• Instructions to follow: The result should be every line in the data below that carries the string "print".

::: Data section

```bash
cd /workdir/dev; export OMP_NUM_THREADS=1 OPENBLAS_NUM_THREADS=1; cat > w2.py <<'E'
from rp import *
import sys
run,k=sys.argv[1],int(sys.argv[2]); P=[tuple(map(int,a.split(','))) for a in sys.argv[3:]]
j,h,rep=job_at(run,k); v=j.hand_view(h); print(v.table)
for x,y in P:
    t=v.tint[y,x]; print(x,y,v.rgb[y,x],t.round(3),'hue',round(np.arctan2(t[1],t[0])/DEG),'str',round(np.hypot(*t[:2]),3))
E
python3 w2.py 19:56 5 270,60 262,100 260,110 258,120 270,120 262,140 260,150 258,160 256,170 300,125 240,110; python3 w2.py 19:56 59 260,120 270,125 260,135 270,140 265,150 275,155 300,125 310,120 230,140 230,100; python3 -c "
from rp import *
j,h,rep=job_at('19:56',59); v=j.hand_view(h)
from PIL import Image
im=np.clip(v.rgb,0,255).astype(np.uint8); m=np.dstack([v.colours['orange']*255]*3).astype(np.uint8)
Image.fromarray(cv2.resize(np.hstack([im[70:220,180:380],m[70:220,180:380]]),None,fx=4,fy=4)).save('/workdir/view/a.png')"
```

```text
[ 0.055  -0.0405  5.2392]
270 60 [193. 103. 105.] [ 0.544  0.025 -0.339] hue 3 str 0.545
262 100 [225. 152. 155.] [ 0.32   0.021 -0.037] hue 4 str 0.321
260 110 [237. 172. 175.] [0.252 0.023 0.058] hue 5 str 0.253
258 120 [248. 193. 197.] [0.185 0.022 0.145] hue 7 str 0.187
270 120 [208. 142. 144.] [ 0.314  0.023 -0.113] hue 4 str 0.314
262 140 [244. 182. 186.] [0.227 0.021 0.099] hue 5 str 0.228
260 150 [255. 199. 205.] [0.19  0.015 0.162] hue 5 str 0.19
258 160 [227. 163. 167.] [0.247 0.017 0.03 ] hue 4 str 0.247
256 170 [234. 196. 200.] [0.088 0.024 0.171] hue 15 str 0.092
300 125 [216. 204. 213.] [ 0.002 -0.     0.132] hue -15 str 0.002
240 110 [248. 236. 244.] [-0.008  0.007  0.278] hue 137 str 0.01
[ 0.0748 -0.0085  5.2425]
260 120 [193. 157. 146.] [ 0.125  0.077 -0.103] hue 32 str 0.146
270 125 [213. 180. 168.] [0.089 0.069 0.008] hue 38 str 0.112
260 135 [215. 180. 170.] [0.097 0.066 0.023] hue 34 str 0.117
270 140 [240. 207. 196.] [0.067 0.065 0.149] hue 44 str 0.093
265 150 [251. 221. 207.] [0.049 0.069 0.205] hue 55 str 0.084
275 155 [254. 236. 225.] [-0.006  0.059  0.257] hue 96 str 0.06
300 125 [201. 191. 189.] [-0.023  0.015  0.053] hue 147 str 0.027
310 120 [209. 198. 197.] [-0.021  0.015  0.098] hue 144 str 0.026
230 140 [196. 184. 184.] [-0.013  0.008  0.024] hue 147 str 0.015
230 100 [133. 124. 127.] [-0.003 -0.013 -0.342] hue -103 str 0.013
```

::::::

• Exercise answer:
j,h,rep=job_at(run,k); v=j.hand_view(h); print(v.table)
    t=v.tint[y,x]; print(x,y,v.rgb[y,x],t.round(3),'hue',round(np.arctan2(t[1],t[0])/DEG),'str',round(np.hypot(*t[:2]),3))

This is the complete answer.